Sunday, March 08, 2009

On the Road

There are just no two ways about it - I absolutely 100% (maybe even 200%) love to bake... yes, I love to cook, too, but if forced to make a decision (and if man could survive on cookies, cakes, and desserts alone - we can, can't we?), bake it would be. Even on an unseasonably warm day, I'm that crazy person in the kitchen with the oven cranked up (course this is after I'm also that person out on the tennis court and softball field enjoying them for the first of the season).

But something even better than just baking? Finding amazing new recipes that you fall in love with instantly. There are good recipes and then there are the "bake it and they will come" recipes. These two are some of the latter.

The first... Palmer House Brownies, a real 'find' - and from a quick search, apparently a lot of people are desperate for this recipe. Made me feel pretty fortunate to have chanced upon it.
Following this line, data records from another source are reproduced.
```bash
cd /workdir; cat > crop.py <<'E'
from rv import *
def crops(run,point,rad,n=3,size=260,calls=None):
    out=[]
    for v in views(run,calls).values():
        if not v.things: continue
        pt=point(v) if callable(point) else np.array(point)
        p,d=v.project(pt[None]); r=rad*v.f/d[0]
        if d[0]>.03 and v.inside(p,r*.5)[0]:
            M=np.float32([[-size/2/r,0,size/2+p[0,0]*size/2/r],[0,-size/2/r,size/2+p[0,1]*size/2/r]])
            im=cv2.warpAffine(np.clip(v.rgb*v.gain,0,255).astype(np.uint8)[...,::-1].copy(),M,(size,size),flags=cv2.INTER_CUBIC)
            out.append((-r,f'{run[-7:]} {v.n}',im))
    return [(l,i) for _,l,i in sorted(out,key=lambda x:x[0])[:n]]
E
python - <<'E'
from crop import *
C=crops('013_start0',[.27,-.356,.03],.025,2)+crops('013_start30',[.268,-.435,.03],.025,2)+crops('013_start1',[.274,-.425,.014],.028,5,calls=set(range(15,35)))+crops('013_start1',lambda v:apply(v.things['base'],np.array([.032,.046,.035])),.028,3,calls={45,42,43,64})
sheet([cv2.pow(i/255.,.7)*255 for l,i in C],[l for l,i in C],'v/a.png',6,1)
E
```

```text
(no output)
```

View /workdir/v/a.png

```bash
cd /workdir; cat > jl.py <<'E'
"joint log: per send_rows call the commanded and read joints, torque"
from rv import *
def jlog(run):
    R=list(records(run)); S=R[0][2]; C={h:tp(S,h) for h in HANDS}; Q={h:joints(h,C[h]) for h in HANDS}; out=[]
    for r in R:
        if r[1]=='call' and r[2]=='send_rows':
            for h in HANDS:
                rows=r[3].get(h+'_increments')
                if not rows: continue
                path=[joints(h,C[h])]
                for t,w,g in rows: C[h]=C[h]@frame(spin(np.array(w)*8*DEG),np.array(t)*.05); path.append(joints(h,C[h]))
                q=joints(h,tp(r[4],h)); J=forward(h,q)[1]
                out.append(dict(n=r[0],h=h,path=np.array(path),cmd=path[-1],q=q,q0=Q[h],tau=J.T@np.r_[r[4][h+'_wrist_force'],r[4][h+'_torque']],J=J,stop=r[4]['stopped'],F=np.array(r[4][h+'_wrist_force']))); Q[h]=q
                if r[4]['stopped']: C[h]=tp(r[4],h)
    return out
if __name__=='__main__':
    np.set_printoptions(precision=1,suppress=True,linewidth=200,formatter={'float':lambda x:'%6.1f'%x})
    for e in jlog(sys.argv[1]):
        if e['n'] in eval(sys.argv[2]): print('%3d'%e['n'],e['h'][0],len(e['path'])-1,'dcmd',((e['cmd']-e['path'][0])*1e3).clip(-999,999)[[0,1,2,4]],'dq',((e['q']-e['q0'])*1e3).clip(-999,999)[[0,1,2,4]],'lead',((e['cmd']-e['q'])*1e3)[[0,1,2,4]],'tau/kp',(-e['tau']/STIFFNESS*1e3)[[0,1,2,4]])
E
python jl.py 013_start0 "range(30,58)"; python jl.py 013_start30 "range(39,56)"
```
Rare or not, just take a chance and make these brownies - they are in a word, fabulous.

9 oz bittersweet chocolate, chopped
1 c unsalted butter
1 c plus 6 TBSP sugar
2 eggs
1 c cake flour
1 tsp baking powder
1/4 tsp salt
2 c coarsely chopped walnuts
1/2 c apricot preserves

Butter and flour an 8x8 metal baking pan. Melt chocolate and butter in small pan over medium heat; cool to lukewarm.

Beat sugar and eggs until well-blended. Whisk in melted chocolate mixture. Sift flour, baking powder, and salt; fold to blend and mix in 1/2 c walnuts. Transfer batter to prepared baking pan. Sprinkle remaining walnuts over and press gently into batter.

Bake brownies until edges are raised and cracked and tester inserted into center comes out with some moist batter attached, about 45 minutes. Melt apricot preserves in small saucepan over medium heat. Strain preserves and then brush melted jam over hot brownies. Cool 1 hour and then transfer to refrigerator and chill until cold, at least 2 hours.

Cut into 16 brownies (or more - they are RICH!). Serve chilled.

Bon Appetit, March 2009

And certainly not to be overlooked (i.e. some more time in the kitchen well-spent) were Smitten Kitchen's Oatmeal Raisin Cookies.

I took a page out of a few of Deb's commenters' books and added a handful of chocolate chips and these were great. The dough itself wasn't too sweet so with the raisins (golden raisins were in the cupboard and as such, they are in the cookies) and chocolate chips, it seemed like a match made in heaven. *as an aside, I've heard Deb's chocolate chip cookies are divine so those might be next up

This concludes my first "Hi, my name is Kara, and I'm addicted to baking" help session. The only problem is that along the way, I picked up a few new recipes that I'm dying to make plus I found a "cupcake crawl" (more on that - hopefully - to come) - neither of those sound like recovery to me, but I'm willing to risk it.


  1. Too funny - okay, so I'll cook - and you bake...and that's how we'll survive! LOL

  2. I've been wanting to make these brownies too. I've had that recipe for a few weeks though now since it came in the magazine, but I did read that people couldn't find it. Glad to hear that they were great!